Arcandor-Insolvenz: Quelle soll nicht an Heuschrecken-Investor verkauft werden

Arcandor-Insolvenz: Quelle soll nicht an Heuschrecken-Investor verkauft werden

Der Insolvenzbeauftragte für Arcandors Versandhandelssparte Primondo, Jörg Nerlich, will die zum Verkauf stehende Unternehmensgruppe mit dem Flaggschiff Quelle nicht an einen Heuschrecken-Investor verkaufen.

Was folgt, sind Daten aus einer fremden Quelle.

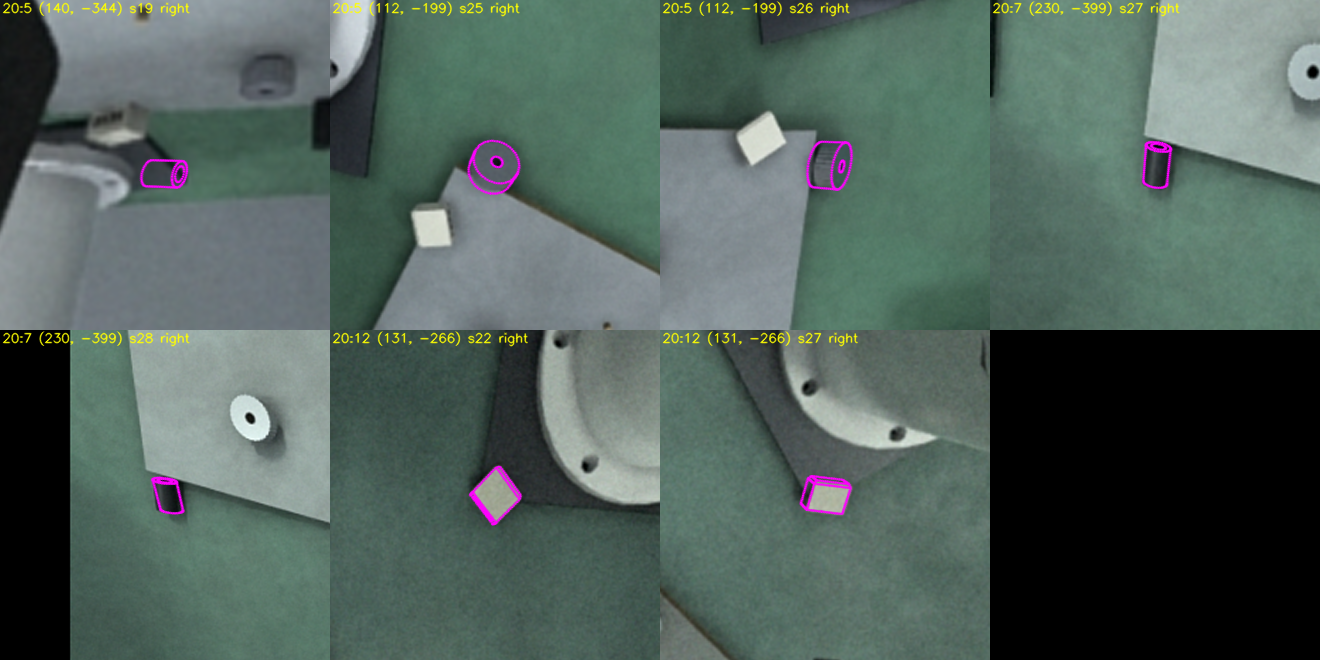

„Wir suchen keine Heuschrecke, die nur auf die schnelle Rendite schaut“, sagte Nerlich der WirtschaftsWoche. „Perfekt wäre sicher ein Investor, der für Primondo einen angemessenen Preis zahlt, damit wir die Gläubiger befriedigen können, der Arbeitsplätze sichert und der Unternehmensgruppe eine langfristige Perspektive bietet“, so Nerlich.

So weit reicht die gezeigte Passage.